Wednesday, April 09, 2008

John McCain - What the economy ordered?

Consider this a personal counter-point to my observation back in November that his campaign was over.  Hear me out.

John McCain has in many way represented the new age of the Republican Party.  The man entered the senate taking the seat of an aged, bitter, and often angry Barry Goldwater.  In terms of personality the people of Arizona replaced their senior senator with another bold, angry and straight-talking man in John McCain...but McCain is no Goldwater and I've described his seat in the senate as an unfortunate downgrade from that of ol' AU H2O.

So how could John McCain be what the doctor ordered in terms of economic growth?  John McCain has one strength in terms of positions that he has remained absolutely pure on in his long political career...and that is free trade.

Bill Clinton and George W. Bush were very similar in terms of trade protectionism.  Bush even went as far as adding tariffs to foreign steel, but for as little as McCain understands about economics (like not knowing who was on the president's working group on markets) he does understand one problem that has hurt the economy of this nation and is probably the only remaining resource that is not strained for federal receipts:  Trade.  His position on free trade and uniform tariffs is so good it could trump his otherwise ignorance on the subject of economics.

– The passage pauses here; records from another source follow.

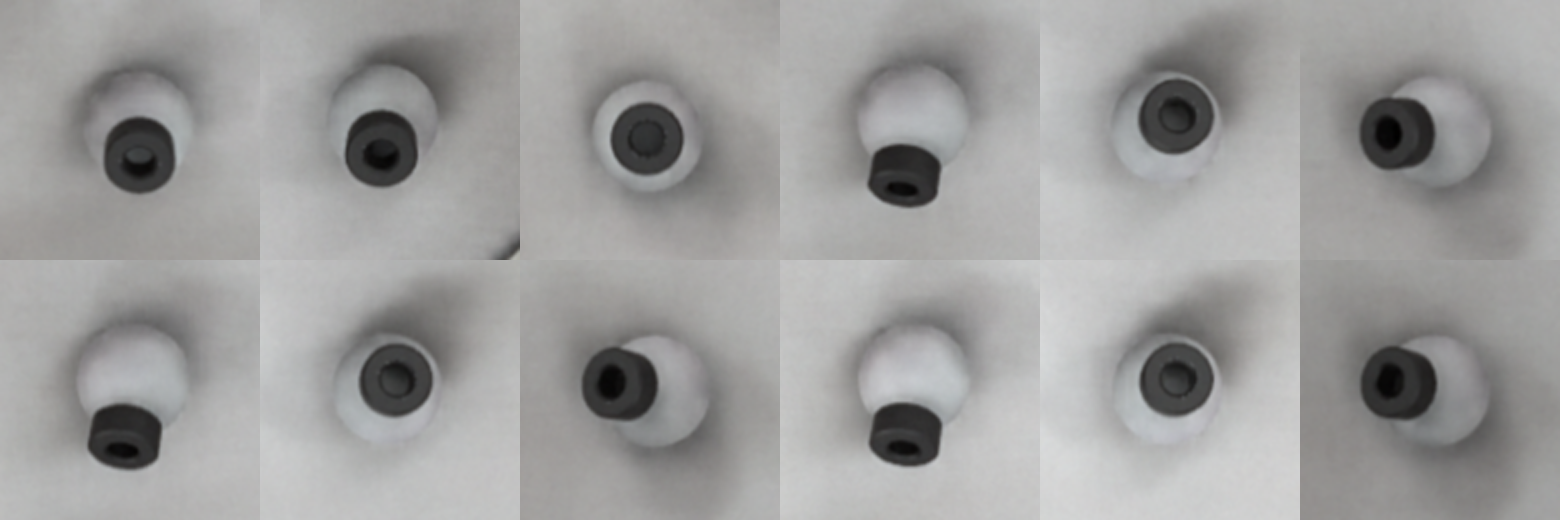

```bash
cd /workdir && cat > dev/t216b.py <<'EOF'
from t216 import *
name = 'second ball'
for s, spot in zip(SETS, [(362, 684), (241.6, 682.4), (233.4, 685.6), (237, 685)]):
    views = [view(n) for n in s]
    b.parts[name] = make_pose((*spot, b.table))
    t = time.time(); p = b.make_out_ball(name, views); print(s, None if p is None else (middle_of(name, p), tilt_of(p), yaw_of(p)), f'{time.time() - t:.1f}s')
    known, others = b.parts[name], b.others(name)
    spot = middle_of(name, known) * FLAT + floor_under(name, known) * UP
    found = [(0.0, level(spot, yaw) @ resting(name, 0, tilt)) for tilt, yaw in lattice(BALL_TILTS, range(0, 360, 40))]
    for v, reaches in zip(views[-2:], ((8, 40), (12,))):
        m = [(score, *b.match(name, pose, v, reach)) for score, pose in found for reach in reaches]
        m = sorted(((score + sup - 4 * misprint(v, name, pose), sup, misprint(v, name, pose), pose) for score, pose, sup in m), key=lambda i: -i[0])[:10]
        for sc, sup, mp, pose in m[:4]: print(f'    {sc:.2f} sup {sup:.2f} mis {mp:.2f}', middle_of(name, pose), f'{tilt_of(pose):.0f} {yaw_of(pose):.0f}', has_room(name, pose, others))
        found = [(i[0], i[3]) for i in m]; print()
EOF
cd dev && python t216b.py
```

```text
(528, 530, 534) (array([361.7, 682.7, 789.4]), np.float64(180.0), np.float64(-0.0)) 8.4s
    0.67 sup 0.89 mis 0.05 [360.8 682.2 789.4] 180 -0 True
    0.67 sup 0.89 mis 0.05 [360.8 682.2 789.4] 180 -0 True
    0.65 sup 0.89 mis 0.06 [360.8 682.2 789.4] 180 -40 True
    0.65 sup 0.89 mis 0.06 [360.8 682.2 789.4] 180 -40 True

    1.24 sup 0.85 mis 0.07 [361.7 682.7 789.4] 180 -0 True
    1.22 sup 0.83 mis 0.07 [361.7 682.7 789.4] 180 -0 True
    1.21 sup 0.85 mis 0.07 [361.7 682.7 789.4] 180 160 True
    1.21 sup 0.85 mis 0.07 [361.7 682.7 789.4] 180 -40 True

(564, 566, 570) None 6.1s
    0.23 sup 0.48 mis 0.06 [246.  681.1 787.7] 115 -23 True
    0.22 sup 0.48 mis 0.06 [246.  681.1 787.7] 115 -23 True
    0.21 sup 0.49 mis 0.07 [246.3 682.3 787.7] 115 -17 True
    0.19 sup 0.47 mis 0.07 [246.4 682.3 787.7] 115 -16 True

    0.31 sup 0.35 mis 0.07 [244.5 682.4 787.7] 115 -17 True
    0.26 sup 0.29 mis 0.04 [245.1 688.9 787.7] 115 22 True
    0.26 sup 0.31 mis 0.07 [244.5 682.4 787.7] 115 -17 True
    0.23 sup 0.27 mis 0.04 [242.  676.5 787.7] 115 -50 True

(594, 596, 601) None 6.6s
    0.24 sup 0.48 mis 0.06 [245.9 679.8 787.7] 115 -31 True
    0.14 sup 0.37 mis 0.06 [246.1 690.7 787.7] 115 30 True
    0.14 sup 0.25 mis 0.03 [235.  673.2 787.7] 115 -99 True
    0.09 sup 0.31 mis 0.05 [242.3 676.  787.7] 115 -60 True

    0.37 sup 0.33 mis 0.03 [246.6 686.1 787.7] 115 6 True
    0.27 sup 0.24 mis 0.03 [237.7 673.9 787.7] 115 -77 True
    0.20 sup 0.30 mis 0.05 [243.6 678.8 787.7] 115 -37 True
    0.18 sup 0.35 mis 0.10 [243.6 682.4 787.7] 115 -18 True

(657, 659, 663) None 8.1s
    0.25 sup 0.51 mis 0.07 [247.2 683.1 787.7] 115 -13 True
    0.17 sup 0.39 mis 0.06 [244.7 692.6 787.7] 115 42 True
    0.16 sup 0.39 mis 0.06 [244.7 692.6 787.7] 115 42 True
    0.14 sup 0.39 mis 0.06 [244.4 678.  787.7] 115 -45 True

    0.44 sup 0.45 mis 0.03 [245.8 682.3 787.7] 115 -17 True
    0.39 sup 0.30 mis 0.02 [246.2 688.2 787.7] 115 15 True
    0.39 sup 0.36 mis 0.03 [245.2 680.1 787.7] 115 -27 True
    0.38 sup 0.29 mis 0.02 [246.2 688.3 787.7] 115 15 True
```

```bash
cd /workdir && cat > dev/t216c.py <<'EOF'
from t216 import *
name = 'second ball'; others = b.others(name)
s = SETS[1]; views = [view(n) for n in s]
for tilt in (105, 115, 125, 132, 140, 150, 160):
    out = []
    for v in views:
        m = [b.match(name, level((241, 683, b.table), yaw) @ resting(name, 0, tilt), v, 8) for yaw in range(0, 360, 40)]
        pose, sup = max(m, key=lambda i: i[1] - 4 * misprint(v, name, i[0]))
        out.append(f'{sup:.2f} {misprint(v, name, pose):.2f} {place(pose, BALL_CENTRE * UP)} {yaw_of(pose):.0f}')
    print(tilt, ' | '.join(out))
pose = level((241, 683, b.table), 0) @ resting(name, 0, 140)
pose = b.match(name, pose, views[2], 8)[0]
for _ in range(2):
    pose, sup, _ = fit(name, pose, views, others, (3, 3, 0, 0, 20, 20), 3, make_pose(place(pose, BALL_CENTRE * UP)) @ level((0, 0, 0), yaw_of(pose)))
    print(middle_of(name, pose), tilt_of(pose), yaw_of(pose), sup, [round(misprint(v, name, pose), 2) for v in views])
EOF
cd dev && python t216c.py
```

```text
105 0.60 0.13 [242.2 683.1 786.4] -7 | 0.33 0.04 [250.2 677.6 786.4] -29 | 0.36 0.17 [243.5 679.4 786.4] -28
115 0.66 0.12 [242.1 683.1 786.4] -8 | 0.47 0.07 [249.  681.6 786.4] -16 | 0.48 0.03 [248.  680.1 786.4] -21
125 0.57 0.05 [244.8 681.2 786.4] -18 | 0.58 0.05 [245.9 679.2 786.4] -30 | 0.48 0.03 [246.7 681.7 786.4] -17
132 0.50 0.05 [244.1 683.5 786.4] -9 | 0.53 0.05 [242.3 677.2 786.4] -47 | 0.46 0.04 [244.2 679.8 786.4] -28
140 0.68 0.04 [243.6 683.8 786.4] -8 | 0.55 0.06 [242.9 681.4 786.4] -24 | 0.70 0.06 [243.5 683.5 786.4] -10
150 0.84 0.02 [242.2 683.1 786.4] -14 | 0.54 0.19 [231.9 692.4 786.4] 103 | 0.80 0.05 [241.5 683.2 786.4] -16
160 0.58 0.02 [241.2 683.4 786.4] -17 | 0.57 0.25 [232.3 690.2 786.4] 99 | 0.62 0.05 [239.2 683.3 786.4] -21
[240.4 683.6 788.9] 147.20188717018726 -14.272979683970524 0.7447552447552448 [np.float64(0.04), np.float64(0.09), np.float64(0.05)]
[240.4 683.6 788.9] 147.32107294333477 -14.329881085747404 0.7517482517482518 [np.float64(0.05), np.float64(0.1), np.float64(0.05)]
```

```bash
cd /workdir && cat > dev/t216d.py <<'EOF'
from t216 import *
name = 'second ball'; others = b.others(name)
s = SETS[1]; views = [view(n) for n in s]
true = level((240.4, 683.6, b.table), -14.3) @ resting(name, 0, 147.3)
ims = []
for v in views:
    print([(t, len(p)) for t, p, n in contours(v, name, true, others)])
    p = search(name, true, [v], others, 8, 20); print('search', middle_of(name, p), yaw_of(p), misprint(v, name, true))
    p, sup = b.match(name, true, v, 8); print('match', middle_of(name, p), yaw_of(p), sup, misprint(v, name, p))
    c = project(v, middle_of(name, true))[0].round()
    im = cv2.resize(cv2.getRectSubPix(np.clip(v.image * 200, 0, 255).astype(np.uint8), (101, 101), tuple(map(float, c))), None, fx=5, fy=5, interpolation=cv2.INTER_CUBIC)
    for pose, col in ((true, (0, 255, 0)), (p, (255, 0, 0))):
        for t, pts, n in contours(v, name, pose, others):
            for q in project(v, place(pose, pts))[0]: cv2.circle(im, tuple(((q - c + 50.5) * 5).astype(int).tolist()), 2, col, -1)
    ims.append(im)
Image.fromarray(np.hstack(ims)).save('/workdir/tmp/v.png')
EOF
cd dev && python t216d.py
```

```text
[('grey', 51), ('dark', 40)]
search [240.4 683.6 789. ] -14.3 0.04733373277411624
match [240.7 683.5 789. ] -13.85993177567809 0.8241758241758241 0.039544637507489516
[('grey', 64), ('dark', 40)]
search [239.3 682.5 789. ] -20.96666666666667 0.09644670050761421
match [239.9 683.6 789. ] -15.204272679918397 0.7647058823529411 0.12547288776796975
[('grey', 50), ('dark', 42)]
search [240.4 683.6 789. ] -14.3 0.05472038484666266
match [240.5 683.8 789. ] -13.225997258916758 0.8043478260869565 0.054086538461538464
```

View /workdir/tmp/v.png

The United States simply does not trade with that many nations.  Our greatest export is U.S. dollars and fewer and fewer countries are accepting it as reserve currency as it buys fewer and fewer marketable commodities. 

The next president that opens trade and controls the growth of government (reducing its size and scope will simply be a pipedream at this point, but one in my view that is still worth having) will restore the dollar.  Could it be John McCain?

3 comments:

Anonymous said...

Compared to the other two maybe. Not a ringing endorsement exactly.

Anonymous said...

McCain is a disaster waiting to happen. One day, should he be elected, he'll flip out as he has in the Senate more than once.

I picture him leaping over a table and strangling Vladimir Putin. Putin would kick his sorry ass, so we'd not only have started WWIII, we'd have already lost the first battle.

On economics, he's admitted that he knows nothing. That's pathetic. Just because he has a Libertarian stance on free trade doesn't mean he won't mess up the economy in other ways.

He's also hopelessly in bed with several lobbyists. I foresee economic decisions that effect us all being made by lobbyists, the way that Enron wrote Bush's energy policy.

Sorry, I'd rather take my chances with Obama. He's intelligent. He understands the economy. You may not agree with him, but he's nobody's fool.

Tracy said...

I agree with you that his relationship to lobbyists could very well undermine any good he could do on trade but wanted to see if his pretty admirable free trade stance would give anyone pause.

McCain I think will be in a future 'Who will win in a fight.' segment.